The 7 Most Common Customer Journey Mistakes
- Damian Miller

- Apr 20
- 2 min read
Customer journey mapping became very fashionable over the last decade.
Consultants love it. Workshops get booked. Walls get covered in sticky notes.
Huge diagrams appear showing every possible touchpoint a customer might experience and yet, in many organisations, those journey maps end up doing very little.
They get presented once…
Saved as a PDF…
Then quietly forgotten.
The problem isn’t the concept.
Customer journeys are incredibly useful. The problem is how they’re often done.
Here are the mistakes I see most often.
1. Mapping just internal processes instead of experiences
Many journey maps describe what the organisation does.
· The marketing campaign.
· The sales call.
· The onboarding process.
But customers don’t experience internal processes. They experience how those processes feel.
Confusing.
Slow.
Helpful.
Reassuring.
Etc
A journey map should capture the customer perspective, not just internal steps.
2. Trying to map everything
Some journey maps attempt to capture the entire lifecycle in extreme detail.
· Hundreds of touchpoints.
· Multiple channels.
· Endless complexity.
The result is a beautiful but unusable document.
The most useful journey maps focus on key moments. The moments where expectations are created, confirmed, or broken.
3. Forgetting the emotional side
Customer journeys aren’t just functional. They’re emotional.
Customers feel:
· Excited.
· Confused.
· Reassured.
· Frustrated.
Ignoring these emotional shifts means missing the real experience.
4. Creating maps nobody owns
Journey mapping workshops often involve many teams. Which is good.
But afterwards nobody takes responsibility for improvements.
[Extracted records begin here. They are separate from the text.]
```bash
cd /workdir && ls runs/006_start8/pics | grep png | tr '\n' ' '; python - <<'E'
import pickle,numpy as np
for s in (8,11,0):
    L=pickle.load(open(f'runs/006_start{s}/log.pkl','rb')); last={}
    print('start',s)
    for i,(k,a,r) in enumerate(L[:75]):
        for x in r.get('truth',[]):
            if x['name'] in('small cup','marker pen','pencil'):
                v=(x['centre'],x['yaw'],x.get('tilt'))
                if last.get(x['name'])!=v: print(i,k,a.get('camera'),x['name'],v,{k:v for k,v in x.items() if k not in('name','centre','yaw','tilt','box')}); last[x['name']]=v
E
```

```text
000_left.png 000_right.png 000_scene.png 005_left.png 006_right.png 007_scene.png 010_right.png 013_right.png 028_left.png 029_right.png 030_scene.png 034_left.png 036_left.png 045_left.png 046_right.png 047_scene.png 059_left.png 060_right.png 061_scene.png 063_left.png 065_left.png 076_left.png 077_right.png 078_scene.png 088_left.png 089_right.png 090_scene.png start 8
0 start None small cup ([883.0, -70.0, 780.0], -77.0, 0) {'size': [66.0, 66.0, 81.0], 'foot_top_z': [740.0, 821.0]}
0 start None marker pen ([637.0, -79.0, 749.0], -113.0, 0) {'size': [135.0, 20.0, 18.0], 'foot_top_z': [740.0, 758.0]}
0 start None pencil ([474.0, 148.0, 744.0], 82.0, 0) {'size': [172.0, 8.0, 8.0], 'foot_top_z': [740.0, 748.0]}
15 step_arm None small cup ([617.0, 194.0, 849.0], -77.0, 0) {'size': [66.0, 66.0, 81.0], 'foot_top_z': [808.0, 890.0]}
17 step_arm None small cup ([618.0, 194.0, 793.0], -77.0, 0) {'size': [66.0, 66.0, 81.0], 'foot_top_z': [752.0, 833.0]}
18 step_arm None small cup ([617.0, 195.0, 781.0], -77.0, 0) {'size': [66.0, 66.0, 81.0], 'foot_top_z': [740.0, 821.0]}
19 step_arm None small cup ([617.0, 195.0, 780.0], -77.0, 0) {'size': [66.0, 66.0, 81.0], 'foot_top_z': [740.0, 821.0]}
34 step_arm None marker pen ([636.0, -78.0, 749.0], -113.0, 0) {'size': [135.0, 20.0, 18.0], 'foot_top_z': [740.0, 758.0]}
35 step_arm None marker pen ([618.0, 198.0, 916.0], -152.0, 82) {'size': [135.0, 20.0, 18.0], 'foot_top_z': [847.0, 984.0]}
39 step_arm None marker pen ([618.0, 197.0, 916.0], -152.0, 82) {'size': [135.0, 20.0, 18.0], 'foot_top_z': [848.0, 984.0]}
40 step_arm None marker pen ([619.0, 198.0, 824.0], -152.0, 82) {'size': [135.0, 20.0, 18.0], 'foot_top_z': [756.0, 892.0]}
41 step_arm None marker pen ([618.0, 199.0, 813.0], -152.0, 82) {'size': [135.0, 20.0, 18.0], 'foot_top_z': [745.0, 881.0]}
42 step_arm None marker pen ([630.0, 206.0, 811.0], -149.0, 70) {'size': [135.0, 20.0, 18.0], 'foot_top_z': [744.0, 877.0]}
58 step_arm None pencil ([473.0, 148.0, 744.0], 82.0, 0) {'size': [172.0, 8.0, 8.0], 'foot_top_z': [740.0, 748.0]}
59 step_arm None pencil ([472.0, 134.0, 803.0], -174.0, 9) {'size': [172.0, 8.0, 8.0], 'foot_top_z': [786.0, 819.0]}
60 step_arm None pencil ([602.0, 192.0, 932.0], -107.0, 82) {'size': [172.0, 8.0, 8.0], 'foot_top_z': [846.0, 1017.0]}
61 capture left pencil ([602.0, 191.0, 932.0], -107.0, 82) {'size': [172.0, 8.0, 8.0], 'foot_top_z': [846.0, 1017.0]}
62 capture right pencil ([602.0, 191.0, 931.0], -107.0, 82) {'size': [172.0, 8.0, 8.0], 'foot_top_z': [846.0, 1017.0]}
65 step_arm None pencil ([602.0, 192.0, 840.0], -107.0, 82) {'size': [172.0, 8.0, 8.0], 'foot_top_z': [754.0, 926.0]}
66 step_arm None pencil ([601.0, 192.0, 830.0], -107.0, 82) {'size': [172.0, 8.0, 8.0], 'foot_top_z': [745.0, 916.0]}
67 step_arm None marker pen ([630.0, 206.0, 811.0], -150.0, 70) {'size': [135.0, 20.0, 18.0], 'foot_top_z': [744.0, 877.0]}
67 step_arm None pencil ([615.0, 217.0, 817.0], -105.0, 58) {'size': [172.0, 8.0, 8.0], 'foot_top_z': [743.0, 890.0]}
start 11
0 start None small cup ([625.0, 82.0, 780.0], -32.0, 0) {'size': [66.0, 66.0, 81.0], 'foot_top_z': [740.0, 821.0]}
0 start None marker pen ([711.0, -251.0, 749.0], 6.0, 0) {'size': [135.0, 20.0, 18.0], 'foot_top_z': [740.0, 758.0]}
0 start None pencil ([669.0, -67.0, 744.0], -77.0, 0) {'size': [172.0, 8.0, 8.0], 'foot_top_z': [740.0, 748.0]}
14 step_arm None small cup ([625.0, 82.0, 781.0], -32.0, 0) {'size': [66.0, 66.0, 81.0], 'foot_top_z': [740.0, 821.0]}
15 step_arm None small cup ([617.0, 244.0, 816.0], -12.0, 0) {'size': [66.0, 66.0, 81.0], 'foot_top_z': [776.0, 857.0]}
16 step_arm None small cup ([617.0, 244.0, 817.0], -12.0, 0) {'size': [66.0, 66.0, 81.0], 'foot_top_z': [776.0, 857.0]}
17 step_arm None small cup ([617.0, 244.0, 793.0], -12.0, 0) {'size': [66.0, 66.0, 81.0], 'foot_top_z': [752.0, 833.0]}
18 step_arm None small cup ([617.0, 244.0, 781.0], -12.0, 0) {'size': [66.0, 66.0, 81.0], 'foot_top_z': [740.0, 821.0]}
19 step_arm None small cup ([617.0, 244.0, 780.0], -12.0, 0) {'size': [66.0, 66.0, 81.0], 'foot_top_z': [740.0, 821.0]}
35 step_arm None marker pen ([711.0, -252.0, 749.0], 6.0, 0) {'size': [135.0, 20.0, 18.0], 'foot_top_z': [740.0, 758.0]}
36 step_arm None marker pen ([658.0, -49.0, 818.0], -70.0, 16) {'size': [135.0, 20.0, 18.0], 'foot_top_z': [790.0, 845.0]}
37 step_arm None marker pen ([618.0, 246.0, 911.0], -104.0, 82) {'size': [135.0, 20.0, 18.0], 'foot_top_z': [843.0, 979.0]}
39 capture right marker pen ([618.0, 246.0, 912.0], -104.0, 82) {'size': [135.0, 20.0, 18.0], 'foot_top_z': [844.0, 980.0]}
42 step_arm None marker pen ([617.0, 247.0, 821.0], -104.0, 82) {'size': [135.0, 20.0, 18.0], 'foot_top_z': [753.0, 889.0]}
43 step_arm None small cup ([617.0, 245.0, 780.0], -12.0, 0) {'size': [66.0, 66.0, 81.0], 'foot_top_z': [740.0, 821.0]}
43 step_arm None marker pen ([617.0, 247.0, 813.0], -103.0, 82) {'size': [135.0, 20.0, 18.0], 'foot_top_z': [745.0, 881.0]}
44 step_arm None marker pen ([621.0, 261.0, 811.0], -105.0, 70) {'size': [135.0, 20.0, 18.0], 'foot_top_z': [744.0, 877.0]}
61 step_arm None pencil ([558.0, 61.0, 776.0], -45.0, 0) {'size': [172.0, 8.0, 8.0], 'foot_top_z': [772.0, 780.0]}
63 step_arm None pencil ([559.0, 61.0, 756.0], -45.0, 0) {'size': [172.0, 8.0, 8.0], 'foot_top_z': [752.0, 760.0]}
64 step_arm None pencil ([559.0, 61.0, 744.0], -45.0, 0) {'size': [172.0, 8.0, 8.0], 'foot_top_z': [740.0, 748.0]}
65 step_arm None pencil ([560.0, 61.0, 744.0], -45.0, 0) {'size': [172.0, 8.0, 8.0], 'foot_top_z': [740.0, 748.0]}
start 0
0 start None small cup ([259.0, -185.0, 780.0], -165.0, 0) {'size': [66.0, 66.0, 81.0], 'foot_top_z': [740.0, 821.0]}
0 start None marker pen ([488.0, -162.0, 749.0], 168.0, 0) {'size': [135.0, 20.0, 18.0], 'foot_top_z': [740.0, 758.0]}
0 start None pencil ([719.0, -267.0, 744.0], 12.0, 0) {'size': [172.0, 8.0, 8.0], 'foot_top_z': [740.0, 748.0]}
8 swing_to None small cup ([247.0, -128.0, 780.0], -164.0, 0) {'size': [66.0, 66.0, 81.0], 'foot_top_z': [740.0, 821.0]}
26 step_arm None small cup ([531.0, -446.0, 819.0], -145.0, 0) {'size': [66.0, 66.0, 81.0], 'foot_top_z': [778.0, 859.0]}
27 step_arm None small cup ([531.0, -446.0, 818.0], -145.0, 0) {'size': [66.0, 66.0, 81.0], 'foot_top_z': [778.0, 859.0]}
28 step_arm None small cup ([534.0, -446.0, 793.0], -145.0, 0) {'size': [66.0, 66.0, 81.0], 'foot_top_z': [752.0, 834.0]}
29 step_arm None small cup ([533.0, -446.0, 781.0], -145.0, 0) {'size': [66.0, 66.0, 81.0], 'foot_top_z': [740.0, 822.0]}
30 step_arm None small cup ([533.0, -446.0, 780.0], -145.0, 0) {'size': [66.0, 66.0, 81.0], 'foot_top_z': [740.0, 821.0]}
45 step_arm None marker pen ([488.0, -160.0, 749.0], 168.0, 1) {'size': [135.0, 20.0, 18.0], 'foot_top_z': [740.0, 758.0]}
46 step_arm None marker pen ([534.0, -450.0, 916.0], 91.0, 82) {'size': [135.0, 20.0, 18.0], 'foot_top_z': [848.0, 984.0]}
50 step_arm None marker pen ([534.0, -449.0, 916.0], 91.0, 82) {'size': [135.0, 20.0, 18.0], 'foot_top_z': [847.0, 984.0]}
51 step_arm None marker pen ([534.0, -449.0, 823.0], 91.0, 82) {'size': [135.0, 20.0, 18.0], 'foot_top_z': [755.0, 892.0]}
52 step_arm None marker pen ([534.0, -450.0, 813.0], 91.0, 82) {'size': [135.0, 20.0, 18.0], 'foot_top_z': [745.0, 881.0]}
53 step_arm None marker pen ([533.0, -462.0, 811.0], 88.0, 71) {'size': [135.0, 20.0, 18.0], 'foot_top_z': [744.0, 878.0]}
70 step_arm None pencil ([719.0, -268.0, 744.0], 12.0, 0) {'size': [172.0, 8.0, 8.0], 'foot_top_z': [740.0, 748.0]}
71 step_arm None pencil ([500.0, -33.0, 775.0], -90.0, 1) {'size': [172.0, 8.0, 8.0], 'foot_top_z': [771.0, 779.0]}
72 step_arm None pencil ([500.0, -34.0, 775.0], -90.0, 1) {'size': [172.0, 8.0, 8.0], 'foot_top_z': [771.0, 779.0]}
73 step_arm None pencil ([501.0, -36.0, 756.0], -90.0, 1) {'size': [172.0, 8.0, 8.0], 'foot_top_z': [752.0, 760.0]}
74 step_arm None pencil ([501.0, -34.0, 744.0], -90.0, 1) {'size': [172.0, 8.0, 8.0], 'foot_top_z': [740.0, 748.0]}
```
The map becomes an interesting discussion exercise rather than a change tool.
5. Treating all touchpoints equally
Not every moment matters equally. Some interactions are routine.
Others shape the entire relationship.
Great journey work identifies the critical moments.
6. Ignoring onboarding
One of the most important parts of the journey is often overlooked.
The first few weeks of the relationship.
This is when customers decide: Did I make the right choice?
Poor onboarding creates problems that echo throughout the journey.
7. Never prioritising improvements
Perhaps the biggest mistake.
Organisations document the journey… but never decide what to fix first.
Without prioritisation, nothing changes. Journey mapping should answer one simple question:
Where are we losing customers without realising?
When it answers that question clearly, it becomes incredibly powerful.
When it doesn’t, it’s just a very large diagram.